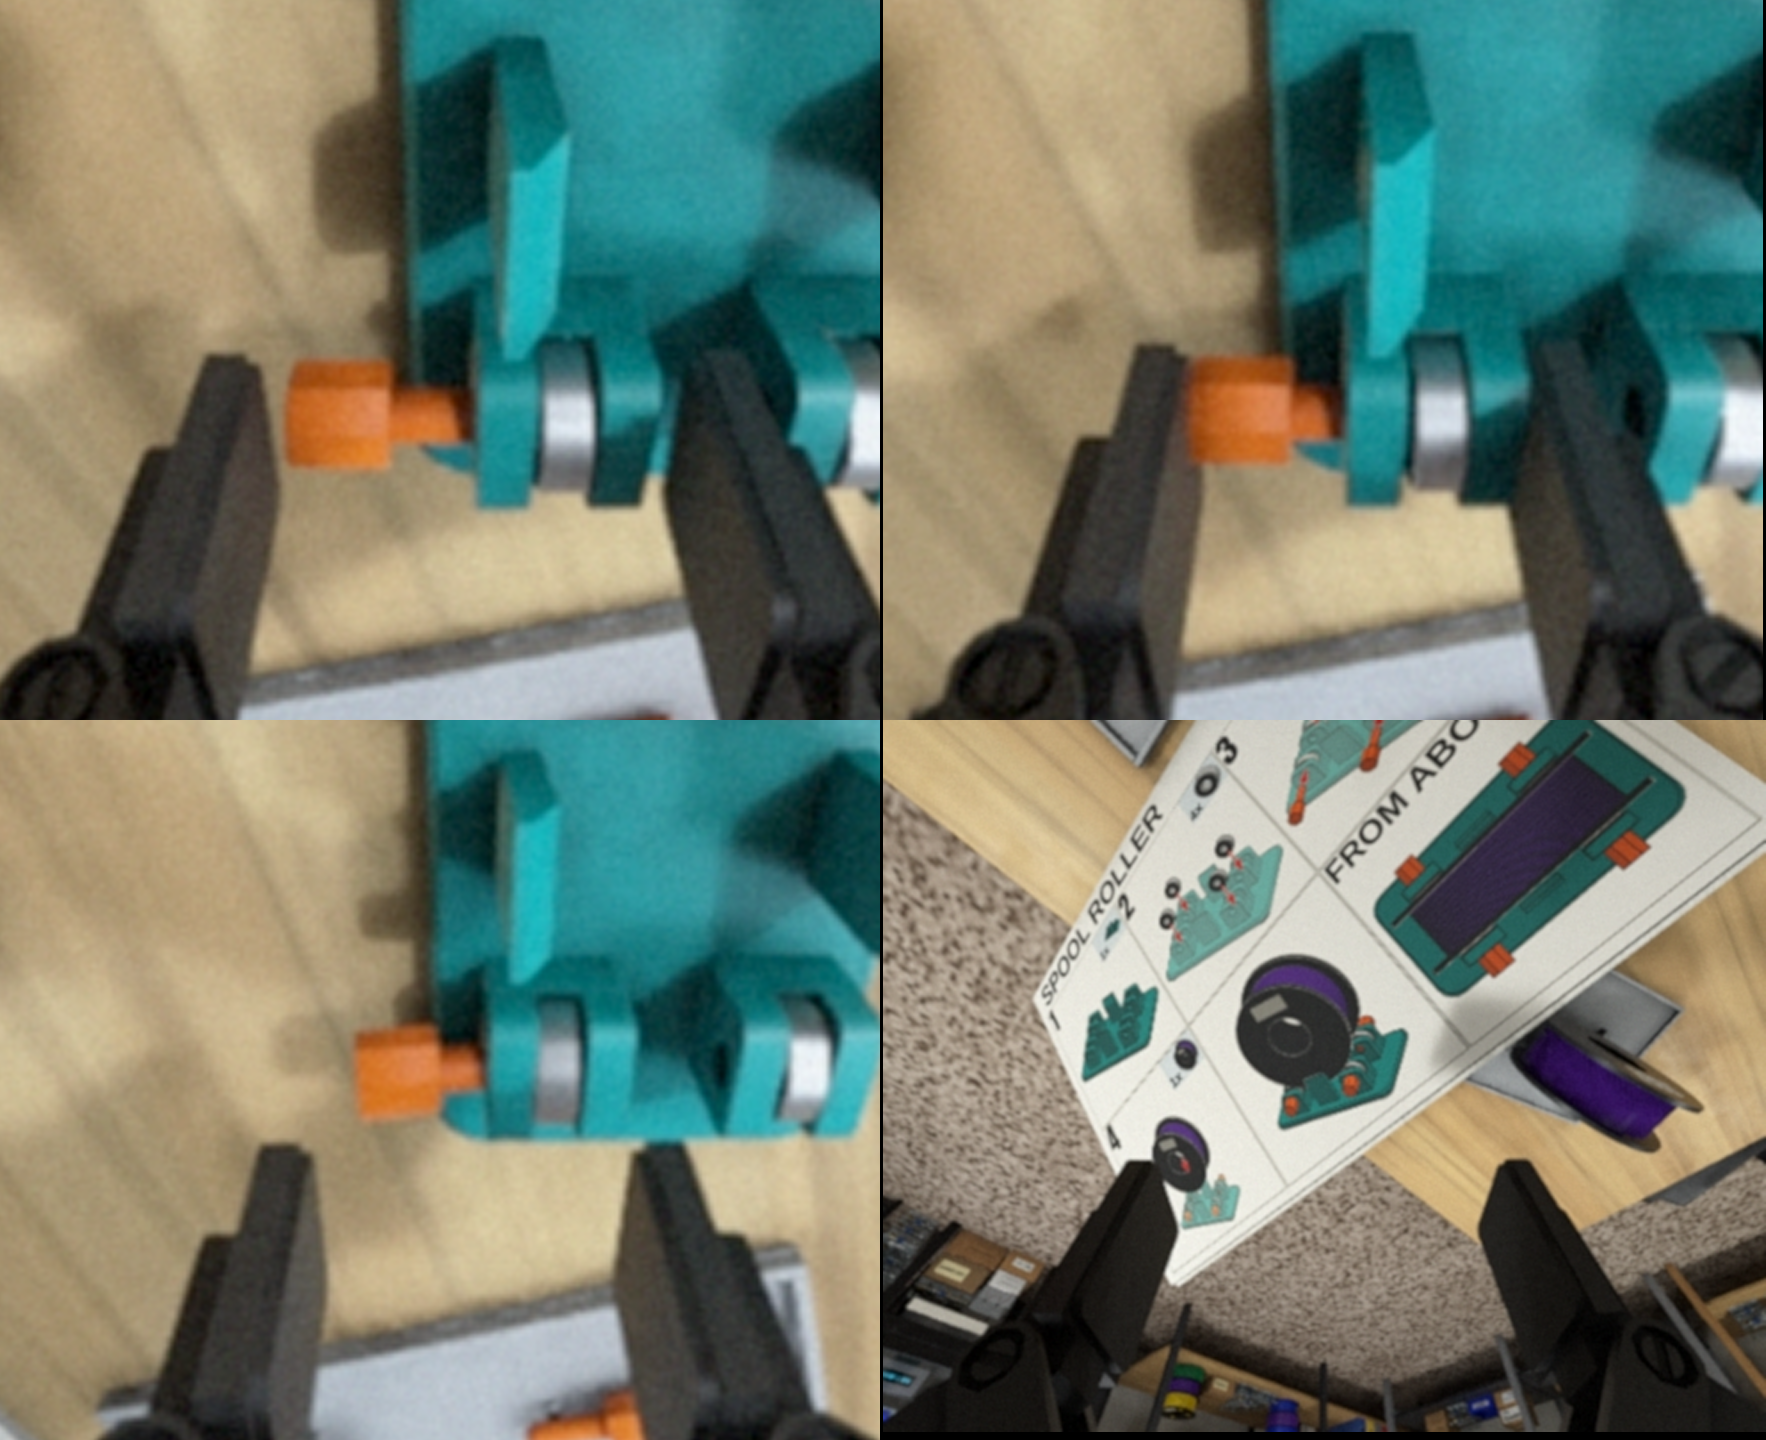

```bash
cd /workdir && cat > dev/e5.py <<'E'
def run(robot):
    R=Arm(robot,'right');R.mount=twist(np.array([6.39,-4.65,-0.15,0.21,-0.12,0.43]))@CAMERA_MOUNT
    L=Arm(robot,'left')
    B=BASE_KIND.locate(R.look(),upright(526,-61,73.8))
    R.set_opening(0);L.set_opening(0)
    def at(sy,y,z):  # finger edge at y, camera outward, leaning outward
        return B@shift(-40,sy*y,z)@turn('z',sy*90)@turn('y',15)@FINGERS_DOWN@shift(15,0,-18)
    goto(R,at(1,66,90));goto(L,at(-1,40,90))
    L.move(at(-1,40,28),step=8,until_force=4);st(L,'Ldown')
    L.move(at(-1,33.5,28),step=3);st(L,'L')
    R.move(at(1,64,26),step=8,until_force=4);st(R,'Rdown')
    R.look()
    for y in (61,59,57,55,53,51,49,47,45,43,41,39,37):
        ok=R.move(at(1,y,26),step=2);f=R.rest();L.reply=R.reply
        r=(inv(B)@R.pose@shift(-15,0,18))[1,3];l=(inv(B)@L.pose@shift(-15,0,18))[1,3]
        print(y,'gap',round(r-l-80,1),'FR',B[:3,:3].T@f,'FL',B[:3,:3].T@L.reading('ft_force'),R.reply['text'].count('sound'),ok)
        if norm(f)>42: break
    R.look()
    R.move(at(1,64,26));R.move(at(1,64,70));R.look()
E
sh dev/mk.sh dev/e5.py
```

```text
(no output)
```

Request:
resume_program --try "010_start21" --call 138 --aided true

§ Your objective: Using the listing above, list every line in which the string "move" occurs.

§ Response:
    L.move(at(-1,40,28),step=8,until_force=4);st(L,'Ldown')
    L.move(at(-1,33.5,28),step=3);st(L,'L')
    R.move(at(1,64,26),step=8,until_force=4);st(R,'Rdown')
        ok=R.move(at(1,y,26),step=2);f=R.rest();L.reply=R.reply
    R.move(at(1,64,26));R.move(at(1,64,70));R.look()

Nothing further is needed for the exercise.